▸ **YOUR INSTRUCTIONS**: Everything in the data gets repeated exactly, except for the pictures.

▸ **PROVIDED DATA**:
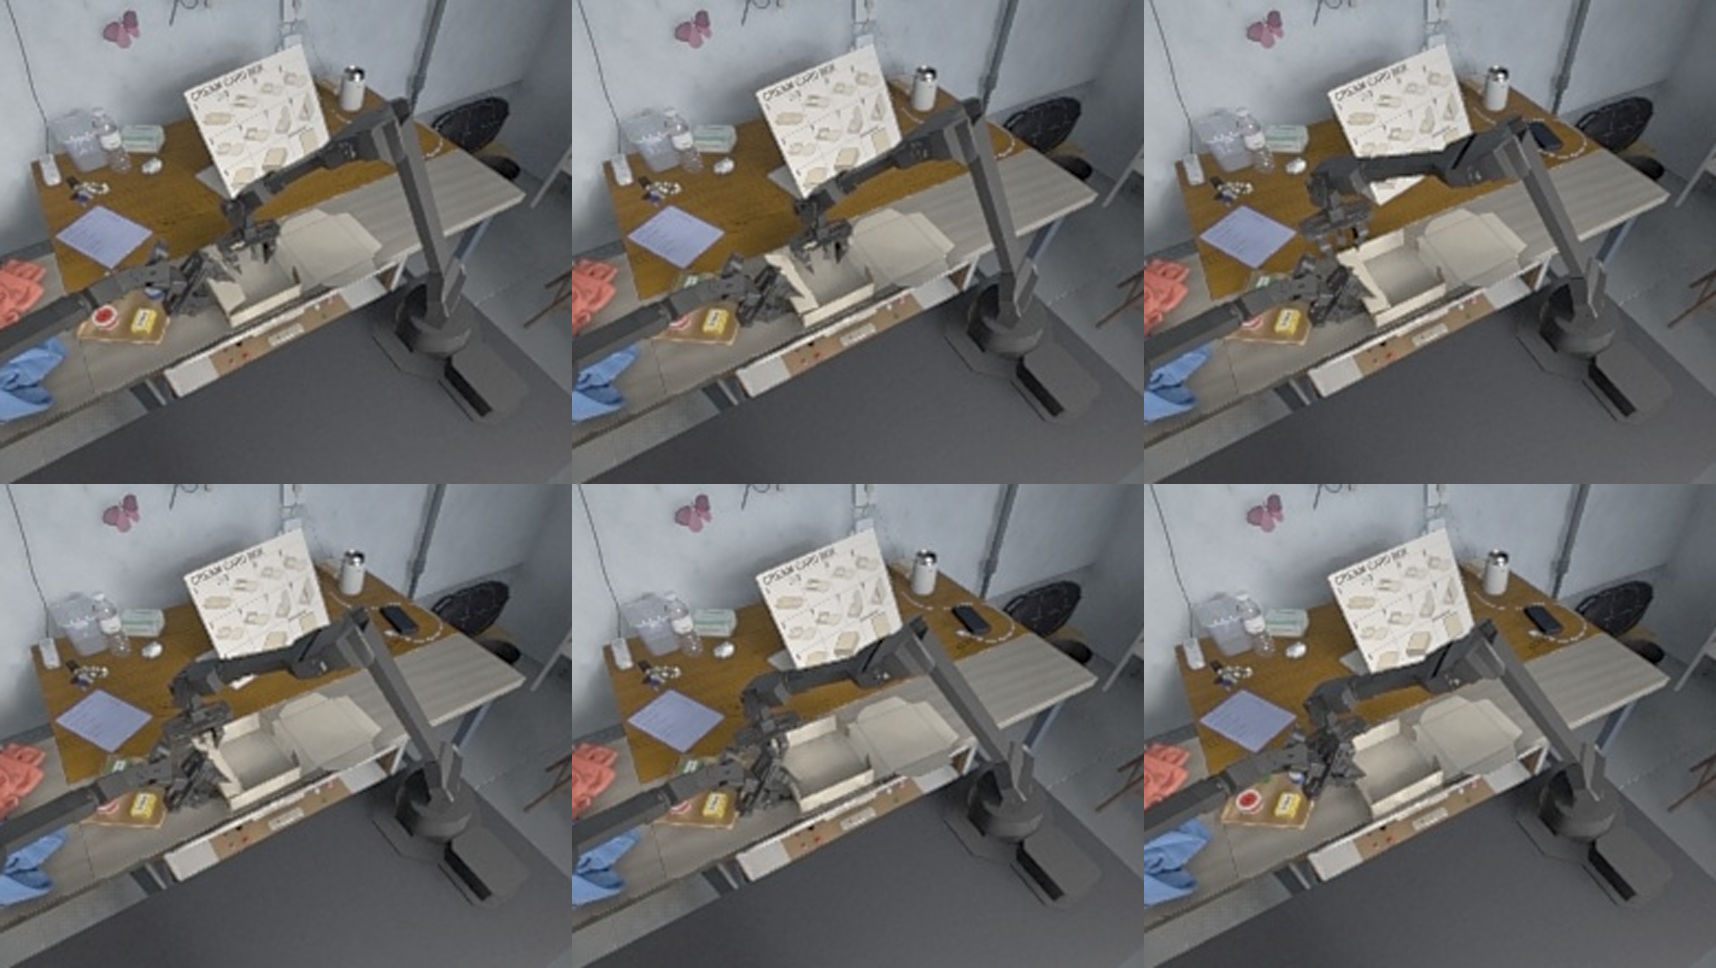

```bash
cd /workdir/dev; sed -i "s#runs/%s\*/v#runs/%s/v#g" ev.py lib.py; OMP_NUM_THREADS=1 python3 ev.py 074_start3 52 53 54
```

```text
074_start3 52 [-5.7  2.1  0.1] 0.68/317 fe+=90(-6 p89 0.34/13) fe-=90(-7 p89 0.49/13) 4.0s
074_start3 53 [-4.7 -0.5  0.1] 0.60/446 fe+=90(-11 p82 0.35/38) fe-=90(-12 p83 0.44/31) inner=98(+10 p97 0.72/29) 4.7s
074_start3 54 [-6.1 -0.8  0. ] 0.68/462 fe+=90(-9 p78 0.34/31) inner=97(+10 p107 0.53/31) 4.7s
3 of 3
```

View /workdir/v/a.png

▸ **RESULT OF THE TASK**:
```bash
cd /workdir/dev; sed -i "s#runs/%s\*/v#runs/%s/v#g" ev.py lib.py; OMP_NUM_THREADS=1 python3 ev.py 074_start3 52 53 54
```

```text
074_start3 52 [-5.7  2.1  0.1] 0.68/317 fe+=90(-6 p89 0.34/13) fe-=90(-7 p89 0.49/13) 4.0s
074_start3 53 [-4.7 -0.5  0.1] 0.60/446 fe+=90(-11 p82 0.35/38) fe-=90(-12 p83 0.44/31) inner=98(+10 p97 0.72/29) 4.7s
074_start3 54 [-6.1 -0.8  0. ] 0.68/462 fe+=90(-9 p78 0.34/31) inner=97(+10 p107 0.53/31) 4.7s
3 of 3
```

View /workdir/v/a.png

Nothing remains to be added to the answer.